I hope as I pass this information on and with the questions I’ve raised we can begin to see and experience each other and ourselves with more love and compassion. And as always, remember your passion.

Best, Maren Nelson

The Belief In Separation

I want to share with you something that I think will make a few of your heads spin, but I’ll go ahead anyway.

Everything in this world tells us that we are separated from each other. Even (or I should say, especially) our bodies seem to prove that this is true. We see someone over there, we feel other people and things and our bodies tell us we are separate.

The ego is based on the belief in separation…separation from others, the world, God, and our true Selves. This belief is literally insane. If we were separate from all that is, we wouldn’t exist.

The ego tells us we must defend the body from attack. We believe we must attack others to defend ourselves, and they attack back. We see fear and suffering all around and we believe this is how the world just is. We do not realize this is the world we have created through our egos.

However, there is another way of seeing things. It is through the recognition of what we really are which is Love. The way to create this shift in perception is by retraining of the mind.

As long as we experience ourselves in this world, we will have an ego. However, as we heal our minds of the belief in separation, we don’t allow the ego to run the show. We put Love back into the driver’s seat. We allow simple acts of kindness to the world and to ourselves to guide us.

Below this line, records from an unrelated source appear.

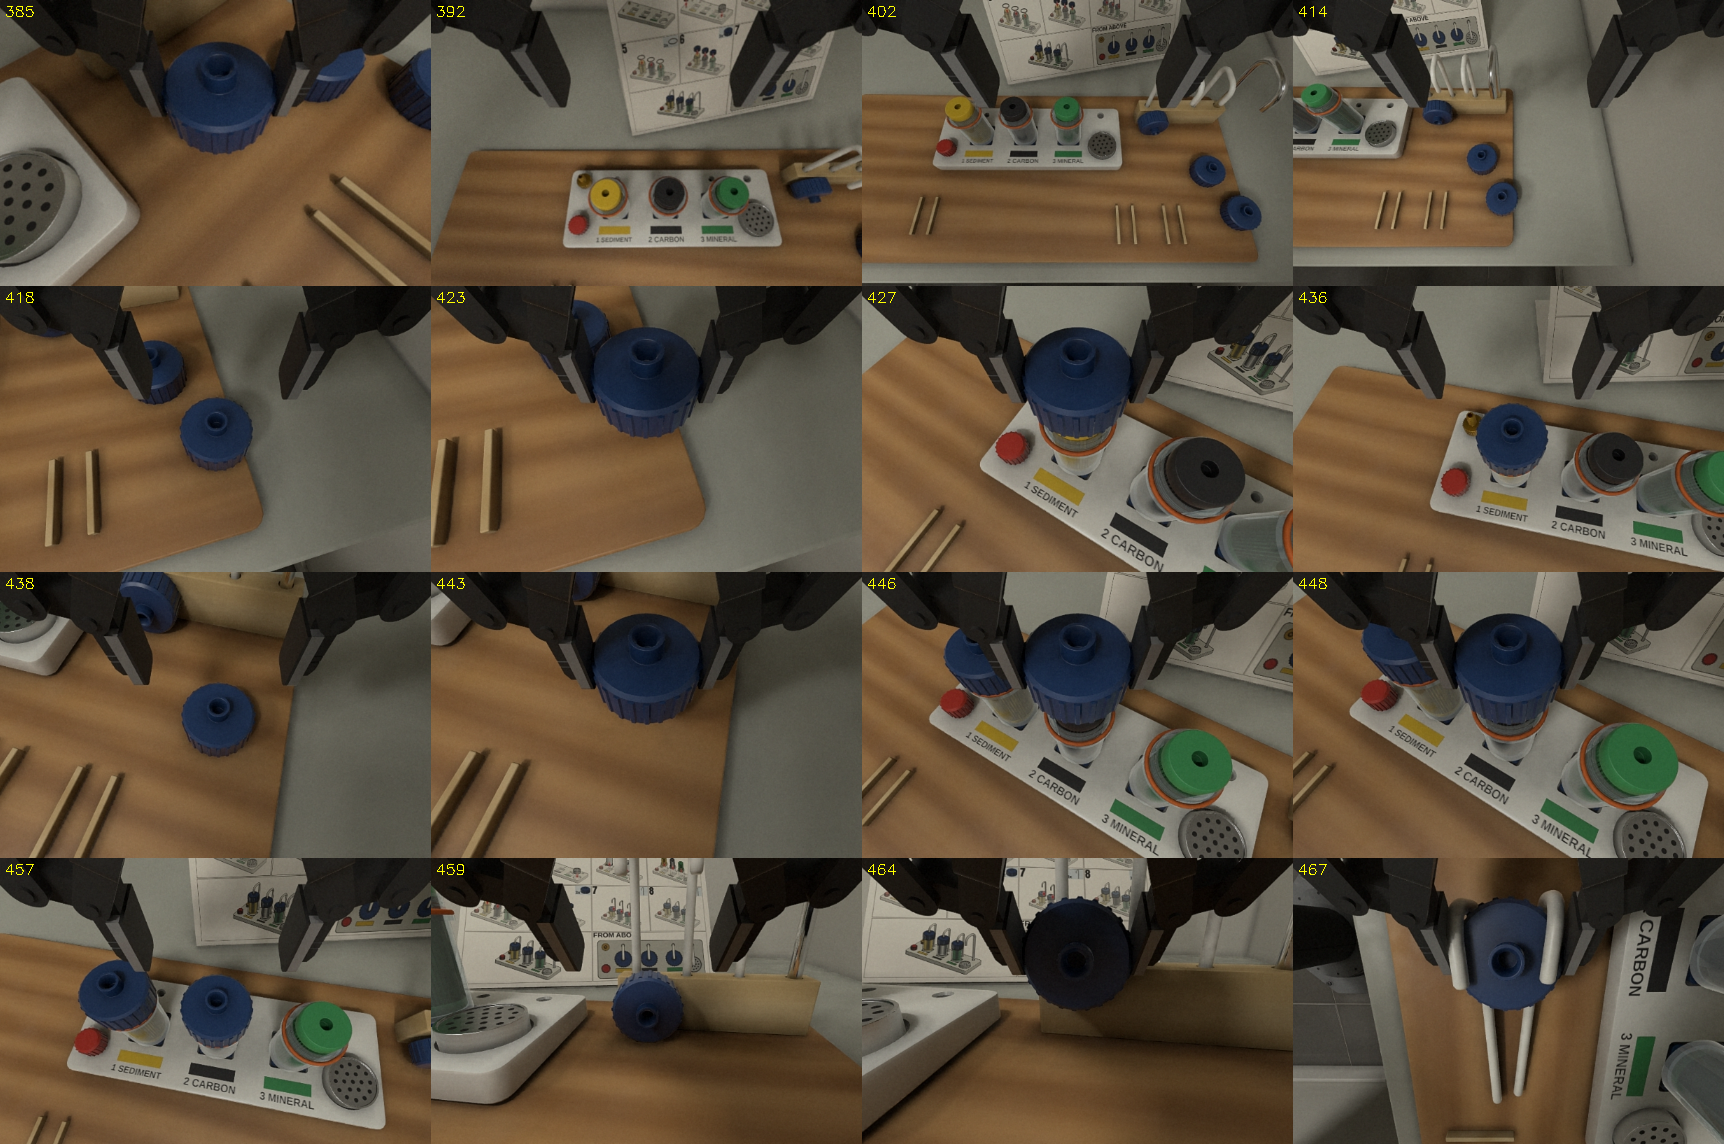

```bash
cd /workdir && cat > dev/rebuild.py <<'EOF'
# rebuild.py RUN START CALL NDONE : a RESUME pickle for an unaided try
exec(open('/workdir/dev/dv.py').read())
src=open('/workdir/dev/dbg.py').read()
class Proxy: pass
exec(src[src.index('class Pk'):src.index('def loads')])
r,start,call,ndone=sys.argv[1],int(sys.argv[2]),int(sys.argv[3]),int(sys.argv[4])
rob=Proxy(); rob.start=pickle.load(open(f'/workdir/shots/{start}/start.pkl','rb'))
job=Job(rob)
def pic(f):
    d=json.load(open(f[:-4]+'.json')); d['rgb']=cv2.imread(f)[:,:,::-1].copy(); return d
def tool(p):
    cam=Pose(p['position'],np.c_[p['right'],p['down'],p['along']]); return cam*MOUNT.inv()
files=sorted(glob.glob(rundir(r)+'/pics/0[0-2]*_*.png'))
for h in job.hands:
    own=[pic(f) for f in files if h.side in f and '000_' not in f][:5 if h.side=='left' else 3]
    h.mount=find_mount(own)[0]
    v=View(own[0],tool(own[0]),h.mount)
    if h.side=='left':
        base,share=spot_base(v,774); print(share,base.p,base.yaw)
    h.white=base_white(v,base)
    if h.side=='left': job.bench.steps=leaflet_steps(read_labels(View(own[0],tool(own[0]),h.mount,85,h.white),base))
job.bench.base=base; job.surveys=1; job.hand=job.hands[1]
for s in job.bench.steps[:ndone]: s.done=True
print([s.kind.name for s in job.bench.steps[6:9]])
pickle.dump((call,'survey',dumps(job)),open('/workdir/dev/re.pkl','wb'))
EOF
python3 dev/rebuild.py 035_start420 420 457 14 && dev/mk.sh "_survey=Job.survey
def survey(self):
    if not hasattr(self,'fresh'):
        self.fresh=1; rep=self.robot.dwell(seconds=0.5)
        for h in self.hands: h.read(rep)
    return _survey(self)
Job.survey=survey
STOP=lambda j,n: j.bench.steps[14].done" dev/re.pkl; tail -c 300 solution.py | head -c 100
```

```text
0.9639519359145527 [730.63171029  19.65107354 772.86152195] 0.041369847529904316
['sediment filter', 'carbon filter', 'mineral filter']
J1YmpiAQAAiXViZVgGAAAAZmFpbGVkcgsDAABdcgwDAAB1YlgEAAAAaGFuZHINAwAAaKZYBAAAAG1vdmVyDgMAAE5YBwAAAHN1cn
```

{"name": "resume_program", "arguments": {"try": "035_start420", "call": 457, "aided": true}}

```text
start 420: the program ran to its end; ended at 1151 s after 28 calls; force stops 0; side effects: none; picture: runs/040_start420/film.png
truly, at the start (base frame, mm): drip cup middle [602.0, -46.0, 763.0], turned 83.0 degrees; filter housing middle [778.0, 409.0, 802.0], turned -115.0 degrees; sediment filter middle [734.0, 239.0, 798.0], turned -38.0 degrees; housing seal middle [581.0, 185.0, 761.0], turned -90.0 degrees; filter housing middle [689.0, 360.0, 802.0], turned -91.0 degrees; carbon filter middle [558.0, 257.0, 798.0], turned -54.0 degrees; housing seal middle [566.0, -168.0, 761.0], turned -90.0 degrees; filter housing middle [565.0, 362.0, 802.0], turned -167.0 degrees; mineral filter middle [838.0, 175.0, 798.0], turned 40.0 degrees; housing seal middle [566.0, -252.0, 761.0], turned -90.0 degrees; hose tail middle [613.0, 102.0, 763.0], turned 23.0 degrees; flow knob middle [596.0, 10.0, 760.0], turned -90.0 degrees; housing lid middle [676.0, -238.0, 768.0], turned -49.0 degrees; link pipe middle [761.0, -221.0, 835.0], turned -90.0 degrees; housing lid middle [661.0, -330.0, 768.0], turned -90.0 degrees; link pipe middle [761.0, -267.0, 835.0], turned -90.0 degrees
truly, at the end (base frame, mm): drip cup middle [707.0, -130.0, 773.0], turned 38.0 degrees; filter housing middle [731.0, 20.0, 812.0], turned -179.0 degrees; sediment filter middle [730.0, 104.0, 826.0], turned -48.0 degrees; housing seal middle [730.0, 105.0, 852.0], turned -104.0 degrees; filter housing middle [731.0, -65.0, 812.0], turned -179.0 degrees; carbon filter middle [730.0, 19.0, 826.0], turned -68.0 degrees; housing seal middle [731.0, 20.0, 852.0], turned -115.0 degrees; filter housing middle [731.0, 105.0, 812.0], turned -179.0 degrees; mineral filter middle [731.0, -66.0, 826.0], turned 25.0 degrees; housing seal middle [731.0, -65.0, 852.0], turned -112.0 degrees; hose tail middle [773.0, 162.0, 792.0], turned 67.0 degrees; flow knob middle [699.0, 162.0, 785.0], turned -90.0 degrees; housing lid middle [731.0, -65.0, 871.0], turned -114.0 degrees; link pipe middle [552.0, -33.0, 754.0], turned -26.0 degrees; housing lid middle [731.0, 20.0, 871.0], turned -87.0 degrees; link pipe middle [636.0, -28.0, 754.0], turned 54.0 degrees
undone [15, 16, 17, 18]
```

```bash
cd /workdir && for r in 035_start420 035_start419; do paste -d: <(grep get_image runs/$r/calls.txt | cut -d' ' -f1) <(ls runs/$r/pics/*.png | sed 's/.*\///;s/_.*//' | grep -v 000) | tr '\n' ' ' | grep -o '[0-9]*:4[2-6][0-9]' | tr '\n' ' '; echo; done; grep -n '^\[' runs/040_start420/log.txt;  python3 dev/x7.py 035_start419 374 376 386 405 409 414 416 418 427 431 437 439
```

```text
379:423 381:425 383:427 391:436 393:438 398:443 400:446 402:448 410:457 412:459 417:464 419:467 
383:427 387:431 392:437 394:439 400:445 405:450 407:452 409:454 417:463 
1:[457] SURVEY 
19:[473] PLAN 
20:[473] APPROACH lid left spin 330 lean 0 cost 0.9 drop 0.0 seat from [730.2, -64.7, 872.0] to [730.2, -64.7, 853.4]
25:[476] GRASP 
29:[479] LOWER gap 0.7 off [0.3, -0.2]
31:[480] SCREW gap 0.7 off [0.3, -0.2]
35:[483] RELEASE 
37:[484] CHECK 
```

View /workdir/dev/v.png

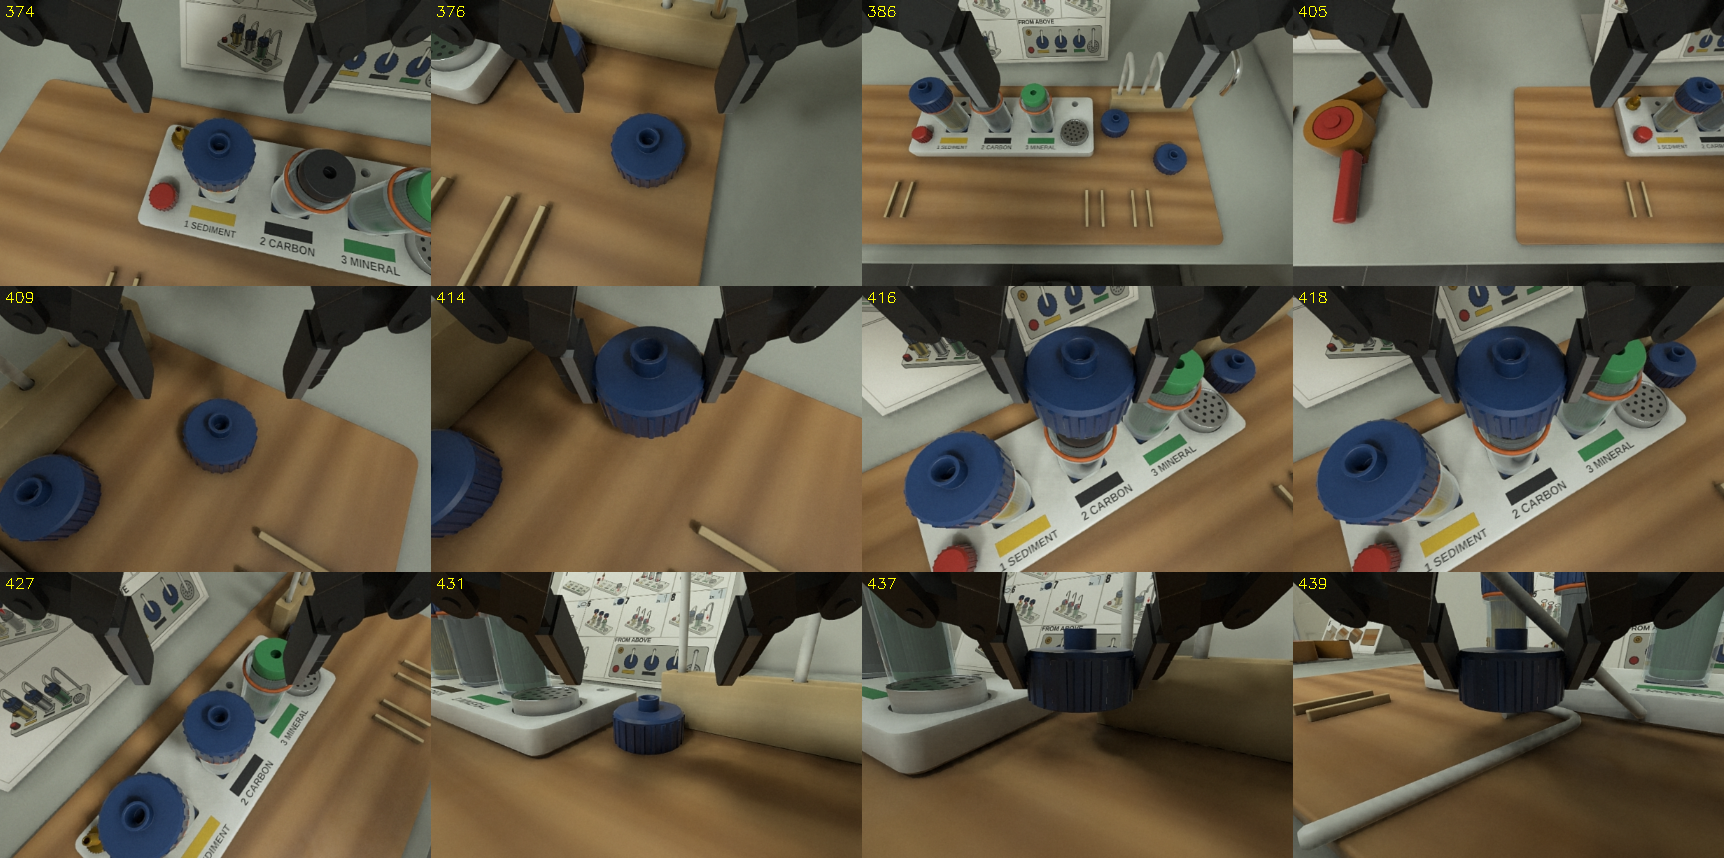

We are not alone in this process of healing the mind. We have assistance and guidance available to us who can help us in every moment of every day. All we need to do is remember to ask for help with everything.

I choose to call this guidance God which, to me, is synonymous with Love. You can choose whatever higher power you want that works for you. Or…you don’t have to believe any of this and can choose to believe whatever you want.

I believe the only choice we have is how long we choose to stay in fear and suffering. Why wait? You can choose love over fear now. And, of course, always remember your passion.